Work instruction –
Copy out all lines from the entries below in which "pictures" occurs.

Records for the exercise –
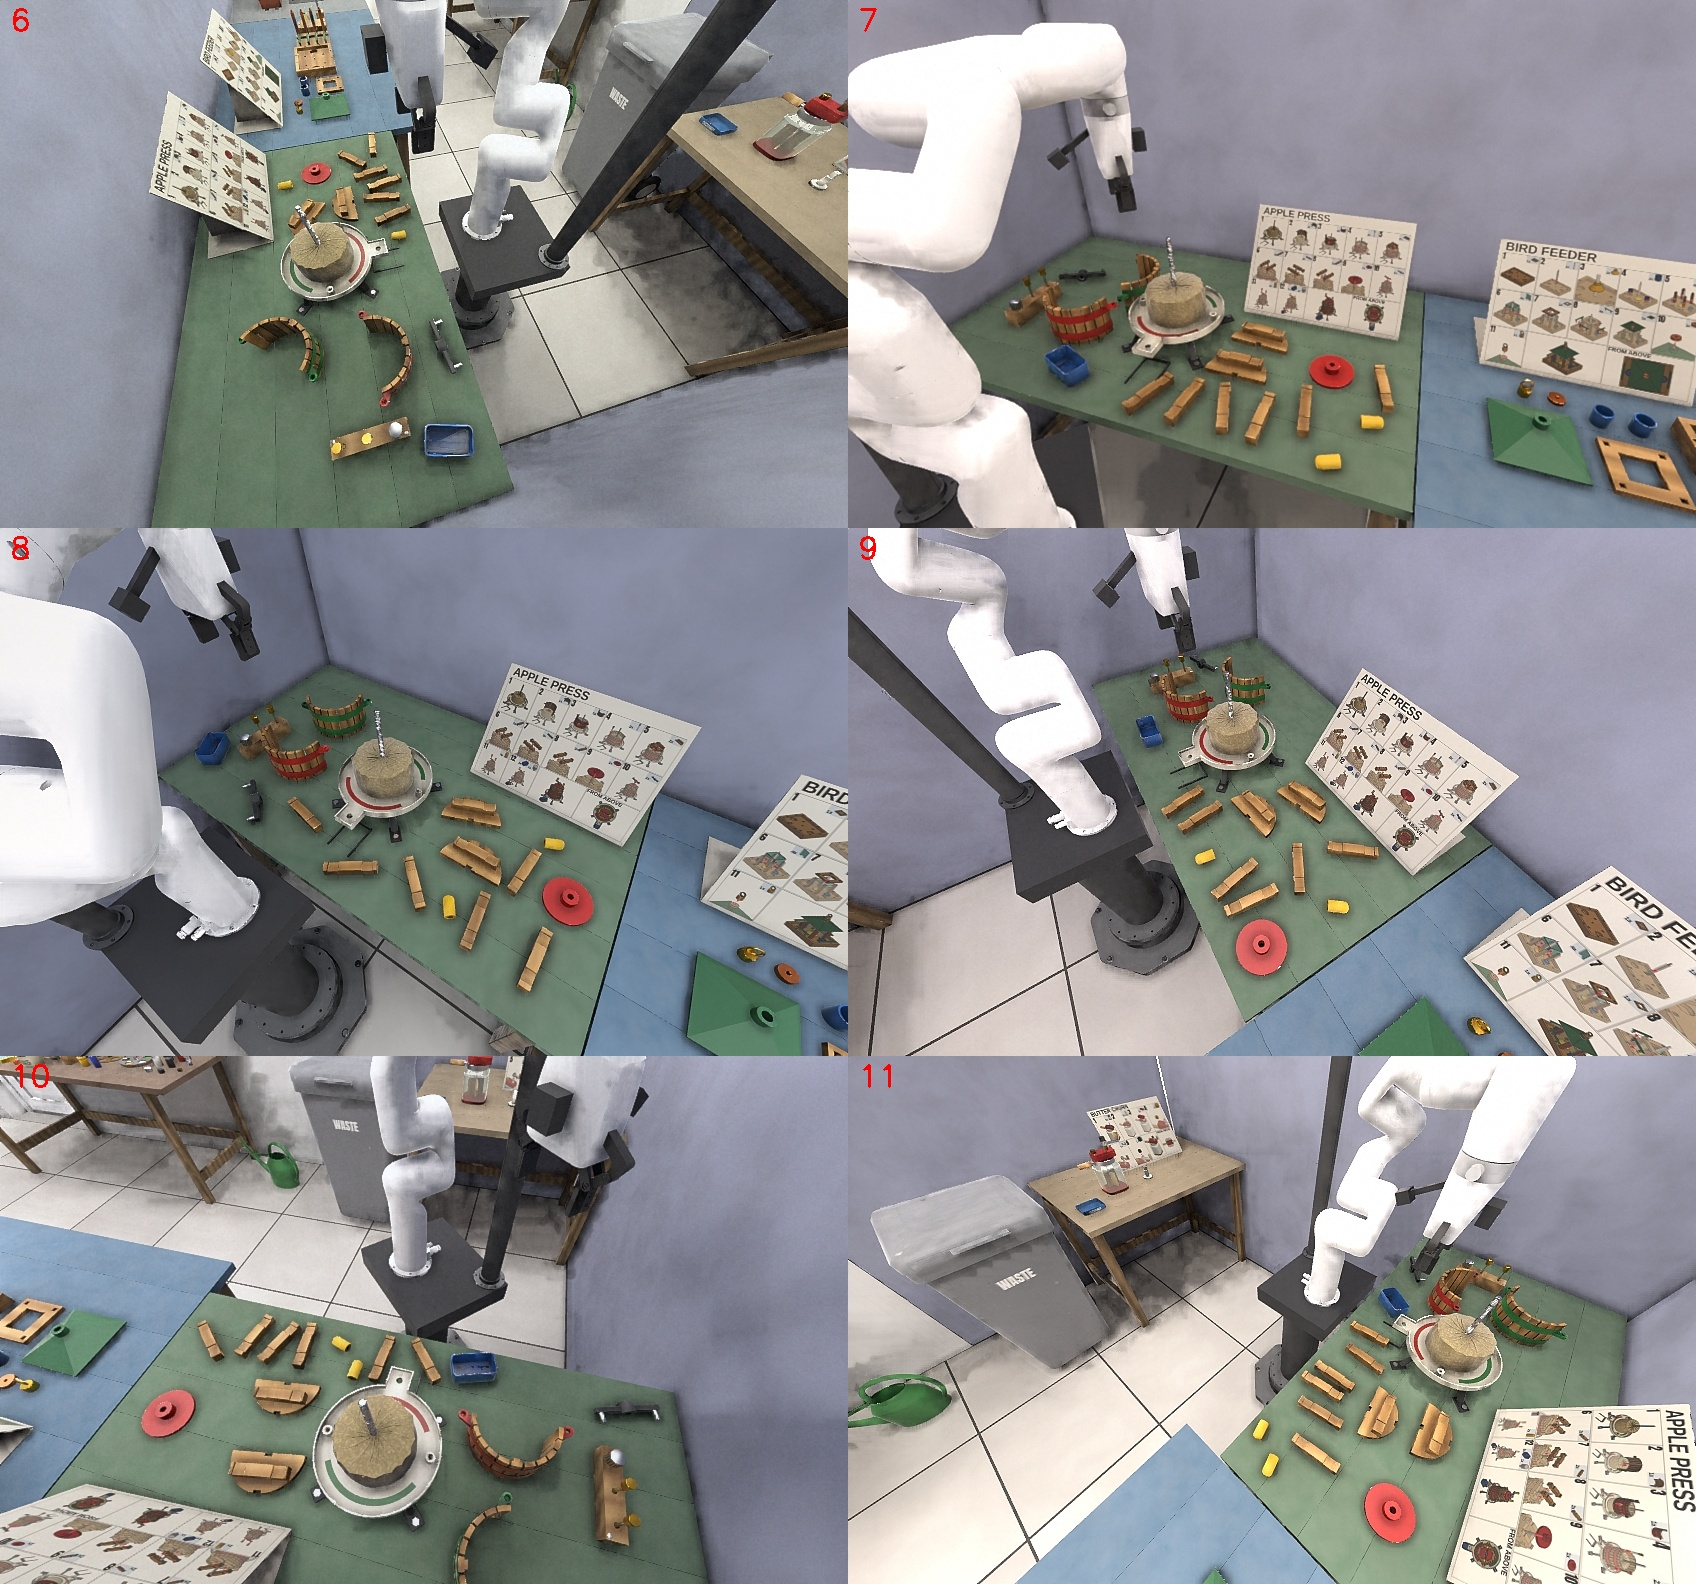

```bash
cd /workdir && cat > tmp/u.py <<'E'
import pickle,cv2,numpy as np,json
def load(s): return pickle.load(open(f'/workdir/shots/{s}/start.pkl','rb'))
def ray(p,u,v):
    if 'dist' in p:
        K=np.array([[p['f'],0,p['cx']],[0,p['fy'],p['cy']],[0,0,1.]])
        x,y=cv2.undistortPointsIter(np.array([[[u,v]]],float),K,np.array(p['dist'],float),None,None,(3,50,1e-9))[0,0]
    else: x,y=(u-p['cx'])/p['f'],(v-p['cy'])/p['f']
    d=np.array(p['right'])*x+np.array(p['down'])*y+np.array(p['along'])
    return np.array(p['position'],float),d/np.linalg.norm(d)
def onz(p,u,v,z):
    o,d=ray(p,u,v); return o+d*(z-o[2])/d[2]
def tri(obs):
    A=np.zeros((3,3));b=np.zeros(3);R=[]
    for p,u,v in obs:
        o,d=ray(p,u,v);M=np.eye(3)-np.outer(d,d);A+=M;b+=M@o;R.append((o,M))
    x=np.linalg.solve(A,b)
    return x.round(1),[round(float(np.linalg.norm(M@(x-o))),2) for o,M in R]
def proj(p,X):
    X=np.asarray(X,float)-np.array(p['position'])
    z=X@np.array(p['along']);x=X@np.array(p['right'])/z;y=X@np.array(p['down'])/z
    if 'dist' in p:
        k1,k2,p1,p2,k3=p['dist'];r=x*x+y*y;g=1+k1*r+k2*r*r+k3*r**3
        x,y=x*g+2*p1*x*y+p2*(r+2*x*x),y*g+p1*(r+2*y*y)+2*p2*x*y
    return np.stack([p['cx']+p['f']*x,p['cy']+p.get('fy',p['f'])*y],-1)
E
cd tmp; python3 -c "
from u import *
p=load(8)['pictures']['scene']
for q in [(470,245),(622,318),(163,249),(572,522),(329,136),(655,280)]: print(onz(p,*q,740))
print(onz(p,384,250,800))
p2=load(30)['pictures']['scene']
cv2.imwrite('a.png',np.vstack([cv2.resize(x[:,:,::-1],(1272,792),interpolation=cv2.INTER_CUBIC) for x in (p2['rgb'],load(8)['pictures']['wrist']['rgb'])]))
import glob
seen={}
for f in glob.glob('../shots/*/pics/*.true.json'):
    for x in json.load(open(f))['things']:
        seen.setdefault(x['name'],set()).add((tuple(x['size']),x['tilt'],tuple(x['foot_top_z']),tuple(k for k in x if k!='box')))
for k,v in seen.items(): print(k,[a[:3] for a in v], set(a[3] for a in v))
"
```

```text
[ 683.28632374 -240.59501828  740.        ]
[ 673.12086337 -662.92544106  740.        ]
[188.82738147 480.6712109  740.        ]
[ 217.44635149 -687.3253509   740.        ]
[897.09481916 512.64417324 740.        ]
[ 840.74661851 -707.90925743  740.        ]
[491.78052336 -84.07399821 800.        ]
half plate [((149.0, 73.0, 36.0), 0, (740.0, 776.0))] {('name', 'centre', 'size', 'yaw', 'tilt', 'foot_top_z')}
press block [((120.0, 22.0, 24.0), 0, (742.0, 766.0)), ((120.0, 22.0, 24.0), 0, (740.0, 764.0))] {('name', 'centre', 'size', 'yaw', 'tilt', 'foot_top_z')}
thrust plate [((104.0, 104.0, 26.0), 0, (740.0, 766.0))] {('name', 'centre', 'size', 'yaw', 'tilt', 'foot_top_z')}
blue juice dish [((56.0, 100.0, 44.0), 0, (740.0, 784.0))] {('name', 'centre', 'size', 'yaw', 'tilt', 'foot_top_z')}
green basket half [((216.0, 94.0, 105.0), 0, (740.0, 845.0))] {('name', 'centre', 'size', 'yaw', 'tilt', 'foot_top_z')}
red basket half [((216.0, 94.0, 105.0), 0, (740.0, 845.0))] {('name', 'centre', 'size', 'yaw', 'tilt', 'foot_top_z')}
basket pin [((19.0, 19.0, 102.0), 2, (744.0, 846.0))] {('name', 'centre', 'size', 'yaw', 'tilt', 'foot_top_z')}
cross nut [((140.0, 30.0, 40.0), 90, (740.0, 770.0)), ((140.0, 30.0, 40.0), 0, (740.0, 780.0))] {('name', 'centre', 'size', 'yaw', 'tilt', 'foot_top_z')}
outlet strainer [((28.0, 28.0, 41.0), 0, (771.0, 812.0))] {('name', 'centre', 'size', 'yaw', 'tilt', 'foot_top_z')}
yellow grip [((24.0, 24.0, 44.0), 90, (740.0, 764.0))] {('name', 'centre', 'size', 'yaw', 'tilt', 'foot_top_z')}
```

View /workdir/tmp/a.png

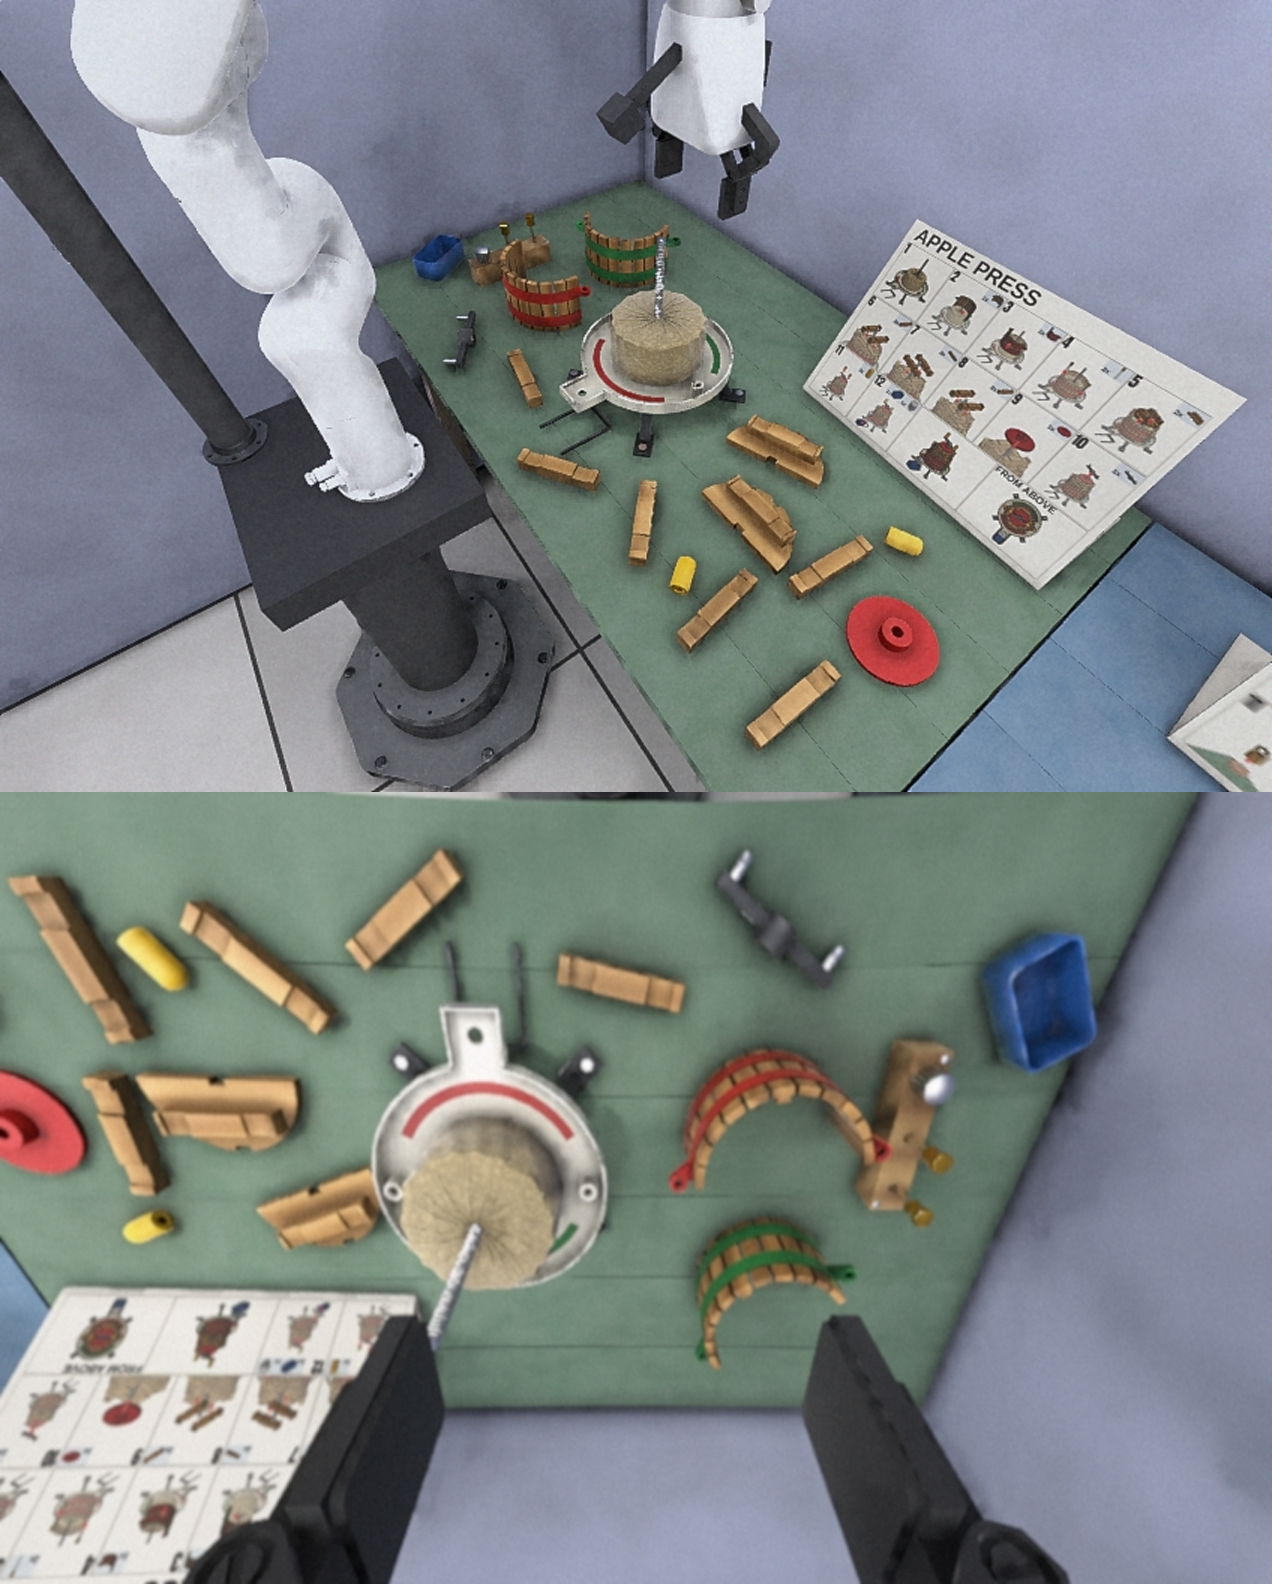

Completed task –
p=load(8)['pictures']['scene']
p2=load(30)['pictures']['scene']
cv2.imwrite('a.png',np.vstack([cv2.resize(x[:,:,::-1],(1272,792),interpolation=cv2.INTER_CUBIC) for x in (p2['rgb'],load(8)['pictures']['wrist']['rgb'])]))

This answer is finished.